Explanatory concepts are relational, that is, they derive their meaning from other concepts to which they are systematically related. Unlike descriptive concepts which derive meaning from an empirical reference, explanatory concepts lose all meaning when isolated from the constellation of concepts defining the schema. For example, whereas within an anatomical schema the concept "foot" makes sense without the concept "ear," the concept of the lever does not make sense unless one grasps its relationships to the concepts of fulcrum, effort, and load. Understood together, the four concepts constitute an explanatory schema, an indivisible network in which a change in any component can be understood in terms of its effect on other components in the system.

5) Boulding, Kenneth. 1956. "General systems theory - The skeleton of science." Management Science. 2: 197-208. Reprinted in Emergence: Complexity and Organization; The descriptive/explanatory dichotomy corresponds roughly to the difference between "frameworks" and "clockworks," which are Boulding's first and second "levels of theoretical discourse" (pp 202). Because Boulding conflates categories of logic with particular models of logic, he makes the mistake of relegating "static" and "catalogical" models to the descriptive category and "dynamic" models to the explanatory category. In fact "static" models are often a viable basis for explanatory theory, comparative-static explanations within economics being a good example.
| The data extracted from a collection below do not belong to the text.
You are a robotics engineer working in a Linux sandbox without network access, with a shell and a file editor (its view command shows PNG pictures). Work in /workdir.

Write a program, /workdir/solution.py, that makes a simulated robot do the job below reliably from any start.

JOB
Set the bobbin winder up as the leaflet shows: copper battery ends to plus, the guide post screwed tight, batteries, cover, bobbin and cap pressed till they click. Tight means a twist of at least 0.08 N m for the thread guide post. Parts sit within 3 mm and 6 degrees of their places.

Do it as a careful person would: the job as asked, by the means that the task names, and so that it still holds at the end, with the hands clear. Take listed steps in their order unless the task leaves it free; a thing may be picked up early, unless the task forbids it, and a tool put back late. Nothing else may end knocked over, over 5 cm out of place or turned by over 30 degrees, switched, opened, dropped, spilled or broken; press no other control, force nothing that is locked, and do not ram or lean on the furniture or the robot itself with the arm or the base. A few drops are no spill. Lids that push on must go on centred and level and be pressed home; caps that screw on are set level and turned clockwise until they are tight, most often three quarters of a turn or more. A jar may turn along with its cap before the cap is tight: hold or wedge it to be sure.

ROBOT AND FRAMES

6) The GST's many models grow along two trajectories, one weak and one strong. Theory within the weak trajectory was developed with the intention of opening up lines of communication between increasingly specialized sciences operating within idiosyncratic theories. Respectful of the autonomy of scientific disciplines, the weak form of GST seeks to develop a common formal language that can serve as a set of "generalized ears... to enable one specialist to catch relevant communications from others". The strong form of GST also seeks to open up lines of communication, but it does so with the specific intention of prosecuting a critical reconstruction of one paradigm by another. The strong form of GST is like an intellectual Trojan horse coaxing one paradigm into a critical debate so that it can be colonized by the logic of an "invading" paradigm.

The weak form of GST tends to treat scientific disciplines as sovereign within relatively clear empirical boundaries. The strong form of GST is likely to emerge when these boundaries are contested, when two fundamentally different paradigmatic logics claim sovereignty over the same set of empirical phenomena.

7) Ibid, pp 197-198.

8) Grobstein, Paul. 1994. "Variability in brain function and behavior." In Vol. 4 The Encyclopedia of Human Behavior. Ed. V.S. Ramachandran. Academic Press. pp 447-58. The relevant passage is the first three paragraphs of section two, entitled, "Behavior and the nervous system."

9) (Boulding, pp 198-199).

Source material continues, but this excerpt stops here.